Other points of interest that make use of the Tango-enabled devices are the Spiral Staircase, a separate section of the Glass Passage, the Glass Atrium and the entrance to the Singapore History Gallery.

Joining the National Museum of Singapore’s Tango-enabled Architectural Tours

Visitors can join the docent-led, Tango-enabled Architectural Tours for free. Spaces are available on a first come, first served basis with a minimum requirement of five participants for each hour-long tour and a maximum of 15.

The tour is recommended for visitors aged 10 years and above. Guidance is required for children below 10.

Google’s Tango Technology in Museums

National Museum of Singapore is the second museum in Singapore to make use of Tango-enabled devices as part of the visitor experience. ArtScience Museum makes use of Tango-enabled smart devices for its Into the Wild experience where visitors use a device to role-play a forest ranger.

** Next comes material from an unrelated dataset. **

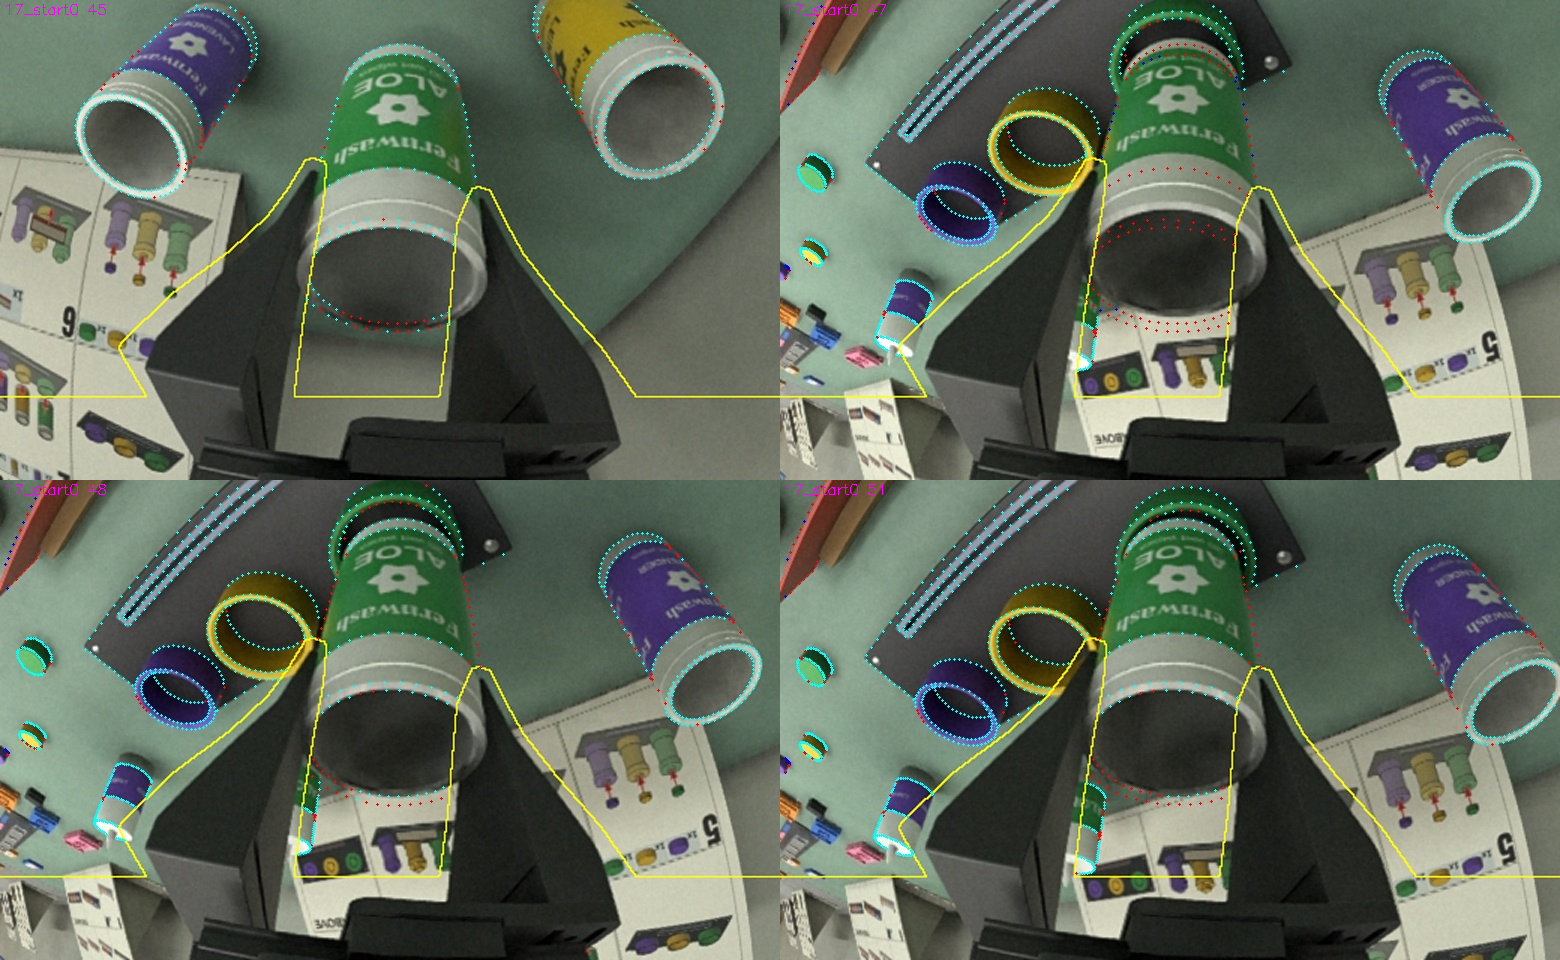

Ms Angelita Teo, Director of the National Museum of Singapore said, “This is just the beginning of what we are able to do with Tango and its virtual and augmented reality technology at the National Museum of Singapore. We will continue to build on this tour experience with more content, and also explore more ways to harness this technology for unique experiences for all visitors.”

Tango-enabled Architectural Tours of National Museum of Singapore

Upcoming dates for the Tango-enabled Architectural Tours include 22 April (3 pm & 5 pm), 29 April (2 pm), 6 May (3 pm & 5 pm) and 13 May (3 pm & 5 pm) 2017. The meeting point for the tours is at the left corner of the Rotunda, to the left of the Museum’s main entrance.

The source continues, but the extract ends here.